Há cerca de uma semana, começaram a aparecer memes e tweets, alegando que Shakespeare usou um período de quarentena para escrever uma das suas mais famosas peças, O Rei Lear. Terá sido quando um surto de peste – segundo a história, derivado da chamada peste bubónica – chegou a Londres em 1606 e levou ao encerramento do teatro onde as suas peças eram representadas, o Globe, obrigando Shakespeare a isolar-se em casa para escapar ao contágio.

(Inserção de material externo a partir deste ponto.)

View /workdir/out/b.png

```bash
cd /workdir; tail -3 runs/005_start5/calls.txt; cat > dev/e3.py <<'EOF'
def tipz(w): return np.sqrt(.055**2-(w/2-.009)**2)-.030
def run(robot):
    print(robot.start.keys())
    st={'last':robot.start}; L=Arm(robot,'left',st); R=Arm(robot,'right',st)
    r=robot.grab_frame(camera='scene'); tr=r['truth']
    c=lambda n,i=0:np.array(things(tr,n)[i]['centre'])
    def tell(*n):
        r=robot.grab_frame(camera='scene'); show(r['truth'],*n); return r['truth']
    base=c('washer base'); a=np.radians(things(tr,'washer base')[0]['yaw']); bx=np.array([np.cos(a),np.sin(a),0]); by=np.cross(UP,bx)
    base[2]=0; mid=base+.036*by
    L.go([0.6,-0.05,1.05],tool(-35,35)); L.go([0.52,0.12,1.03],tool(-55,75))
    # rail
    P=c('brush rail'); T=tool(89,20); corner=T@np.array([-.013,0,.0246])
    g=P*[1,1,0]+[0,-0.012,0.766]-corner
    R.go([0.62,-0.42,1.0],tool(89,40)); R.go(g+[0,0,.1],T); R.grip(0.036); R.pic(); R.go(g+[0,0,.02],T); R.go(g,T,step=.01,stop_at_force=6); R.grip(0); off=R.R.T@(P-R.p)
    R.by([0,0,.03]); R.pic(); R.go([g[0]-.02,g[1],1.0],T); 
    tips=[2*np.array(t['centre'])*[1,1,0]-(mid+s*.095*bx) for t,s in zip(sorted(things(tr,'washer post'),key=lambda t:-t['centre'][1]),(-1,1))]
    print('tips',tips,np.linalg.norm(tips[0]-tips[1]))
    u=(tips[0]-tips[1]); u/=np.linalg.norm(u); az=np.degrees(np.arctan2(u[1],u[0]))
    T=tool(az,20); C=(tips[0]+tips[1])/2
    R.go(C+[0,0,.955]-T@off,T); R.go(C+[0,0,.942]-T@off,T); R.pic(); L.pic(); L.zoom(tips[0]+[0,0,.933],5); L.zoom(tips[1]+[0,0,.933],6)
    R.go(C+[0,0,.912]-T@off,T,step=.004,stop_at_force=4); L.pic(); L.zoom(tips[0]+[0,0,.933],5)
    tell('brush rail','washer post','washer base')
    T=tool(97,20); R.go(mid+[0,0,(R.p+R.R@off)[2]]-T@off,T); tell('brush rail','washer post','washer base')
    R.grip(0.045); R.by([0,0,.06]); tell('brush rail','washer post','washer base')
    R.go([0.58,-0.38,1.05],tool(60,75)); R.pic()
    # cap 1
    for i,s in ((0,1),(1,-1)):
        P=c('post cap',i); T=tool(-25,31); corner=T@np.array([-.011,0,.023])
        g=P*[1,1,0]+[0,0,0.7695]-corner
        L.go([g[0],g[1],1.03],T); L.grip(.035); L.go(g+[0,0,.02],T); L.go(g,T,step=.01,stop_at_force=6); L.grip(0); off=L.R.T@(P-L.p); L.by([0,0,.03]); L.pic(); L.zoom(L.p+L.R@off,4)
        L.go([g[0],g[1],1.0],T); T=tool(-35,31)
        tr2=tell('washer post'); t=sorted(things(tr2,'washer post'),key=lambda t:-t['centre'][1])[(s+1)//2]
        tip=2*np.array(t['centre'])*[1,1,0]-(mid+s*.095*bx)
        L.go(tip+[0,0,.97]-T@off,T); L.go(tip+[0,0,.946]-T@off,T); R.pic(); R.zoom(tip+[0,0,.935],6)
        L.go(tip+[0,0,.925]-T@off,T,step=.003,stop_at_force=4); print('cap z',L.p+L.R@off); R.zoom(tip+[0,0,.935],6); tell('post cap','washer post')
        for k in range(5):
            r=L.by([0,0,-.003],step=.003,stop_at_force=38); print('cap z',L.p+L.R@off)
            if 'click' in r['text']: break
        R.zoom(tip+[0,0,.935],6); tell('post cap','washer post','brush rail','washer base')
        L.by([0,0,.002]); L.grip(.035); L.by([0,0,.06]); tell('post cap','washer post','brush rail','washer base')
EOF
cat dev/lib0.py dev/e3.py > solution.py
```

Posto isto, agora sim, se calhar vais tirar o pó ao romance que andas a escrever há anos… Mas Shakespeare não foi o único génio a elevar a fasquia da produtividade em tempos de isolamento. Em baixo contamos-te como Isaac Newton terá aproveitado outro surto de peste em Londres e a consequente quarentena para melhorar os seus cálculos e criar a Teoria da Gravidade e as bases da Física clássica e como Albert Camus se inspirou no surto de cólera em Oran, na Argélia, para escrever A Peste, um dos bastiões da filosofia existencialista.

William Shakespeare e O Rei Lear

Depois da avalanche de tweets sobre o feito de The Bard, e a resposta até saudável dos internautas, Andrew Dickson, especialista em Shakespeare e no Teatro Globe, investigou a veracidade da história e publicou um artigo no The Guardian onde analisa os efeitos da quarentena na produção literária do autor.

Refere que o efeito dos surtos de peste que invadiram a Europa entre os séculos XIV e XVII naqueles que viviam do teatro teve muito impacto, e foi imediato, tal como hoje. Para piorar a situação à altura, acreditava-se que os atores e todos os envolvidos na área da representação estavam no centro da vida desregrada de parte da população e eram a causa “dos castigos divinos”. “Como um pregador da época disse: ‘A causa das pragas é o pecado, e a causa do pecado são as peças’.”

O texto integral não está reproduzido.